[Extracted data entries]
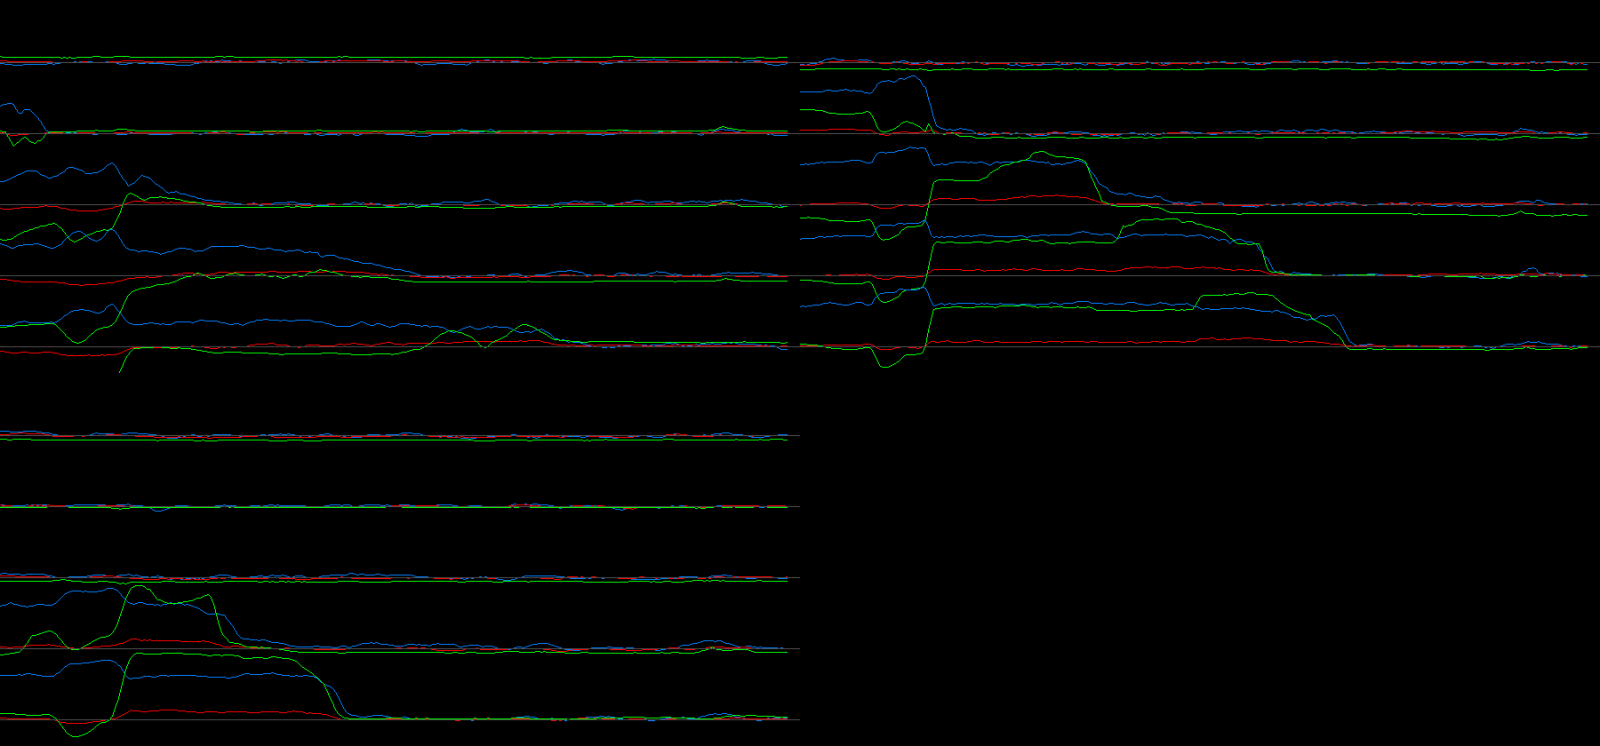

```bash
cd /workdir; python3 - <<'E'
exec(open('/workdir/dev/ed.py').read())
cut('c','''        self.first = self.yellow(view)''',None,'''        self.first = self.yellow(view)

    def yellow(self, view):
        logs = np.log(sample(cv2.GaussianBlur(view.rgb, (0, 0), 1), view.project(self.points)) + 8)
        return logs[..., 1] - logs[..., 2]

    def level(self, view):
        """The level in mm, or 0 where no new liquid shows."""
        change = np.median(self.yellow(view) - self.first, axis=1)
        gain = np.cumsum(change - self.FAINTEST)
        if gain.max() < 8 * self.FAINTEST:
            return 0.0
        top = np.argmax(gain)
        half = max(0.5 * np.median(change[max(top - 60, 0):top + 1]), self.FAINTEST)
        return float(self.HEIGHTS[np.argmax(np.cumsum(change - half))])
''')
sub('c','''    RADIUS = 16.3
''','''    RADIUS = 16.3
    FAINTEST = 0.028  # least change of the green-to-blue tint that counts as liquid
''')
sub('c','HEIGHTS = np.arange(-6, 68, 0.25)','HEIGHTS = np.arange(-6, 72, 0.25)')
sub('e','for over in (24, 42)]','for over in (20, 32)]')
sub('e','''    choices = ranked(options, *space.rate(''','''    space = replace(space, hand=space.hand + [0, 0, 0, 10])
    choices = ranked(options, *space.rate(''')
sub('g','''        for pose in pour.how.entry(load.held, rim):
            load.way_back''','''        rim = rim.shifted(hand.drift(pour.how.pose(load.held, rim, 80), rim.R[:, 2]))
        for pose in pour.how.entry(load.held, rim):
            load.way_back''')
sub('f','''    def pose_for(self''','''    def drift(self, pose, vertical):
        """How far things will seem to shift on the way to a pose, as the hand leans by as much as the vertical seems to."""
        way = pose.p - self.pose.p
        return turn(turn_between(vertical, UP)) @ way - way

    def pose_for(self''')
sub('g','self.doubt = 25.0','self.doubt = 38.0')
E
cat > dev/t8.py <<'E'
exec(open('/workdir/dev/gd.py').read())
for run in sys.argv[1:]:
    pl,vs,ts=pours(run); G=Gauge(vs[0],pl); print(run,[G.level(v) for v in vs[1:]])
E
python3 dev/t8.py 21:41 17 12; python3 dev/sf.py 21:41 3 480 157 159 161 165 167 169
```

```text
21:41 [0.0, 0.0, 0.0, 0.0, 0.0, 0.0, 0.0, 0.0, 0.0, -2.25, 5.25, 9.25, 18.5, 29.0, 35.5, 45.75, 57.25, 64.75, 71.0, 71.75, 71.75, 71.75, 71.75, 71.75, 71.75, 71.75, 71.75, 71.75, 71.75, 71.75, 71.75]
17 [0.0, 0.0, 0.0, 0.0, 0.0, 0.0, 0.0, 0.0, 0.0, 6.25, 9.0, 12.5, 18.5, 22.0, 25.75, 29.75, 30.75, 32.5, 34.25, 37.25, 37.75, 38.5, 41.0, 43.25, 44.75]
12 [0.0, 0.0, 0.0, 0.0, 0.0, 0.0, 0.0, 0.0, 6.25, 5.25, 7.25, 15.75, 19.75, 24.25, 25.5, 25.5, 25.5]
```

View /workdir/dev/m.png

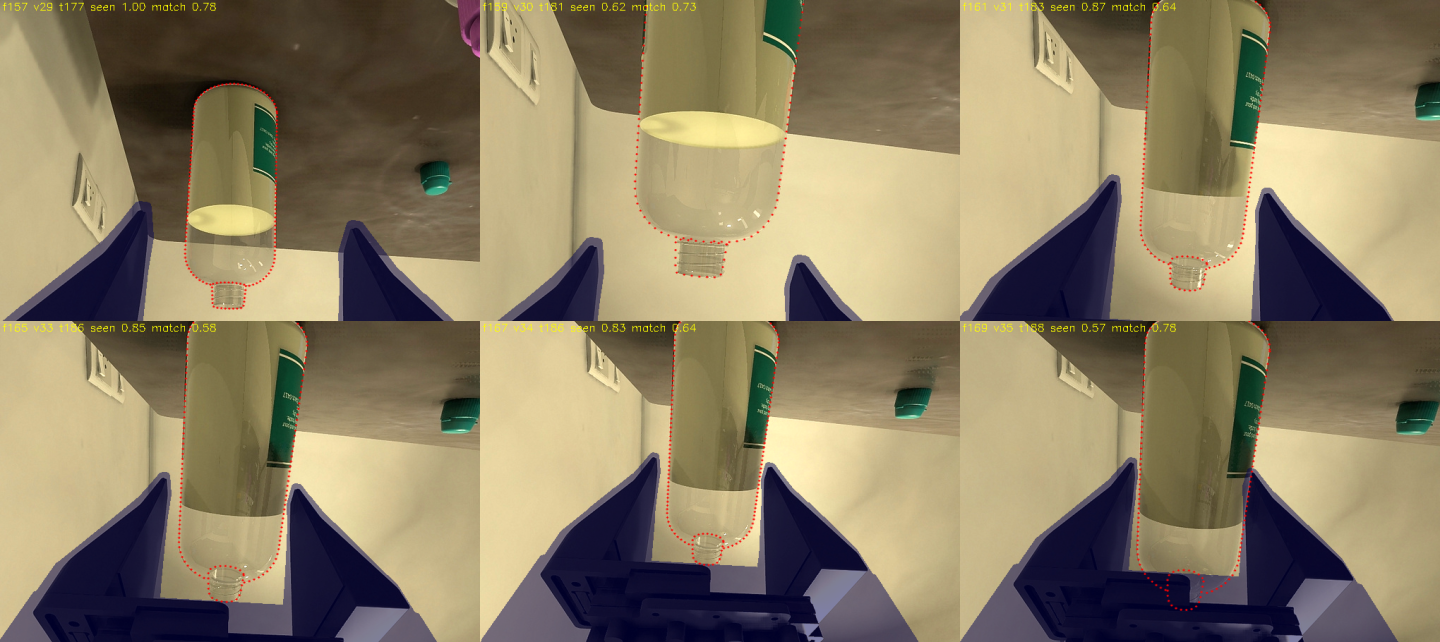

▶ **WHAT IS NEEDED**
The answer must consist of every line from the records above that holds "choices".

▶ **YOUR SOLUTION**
sub('e','''    choices = ranked(options, *space.rate(''','''    space = replace(space, hand=space.hand + [0, 0, 0, 10])
    choices = ranked(options, *space.rate(''')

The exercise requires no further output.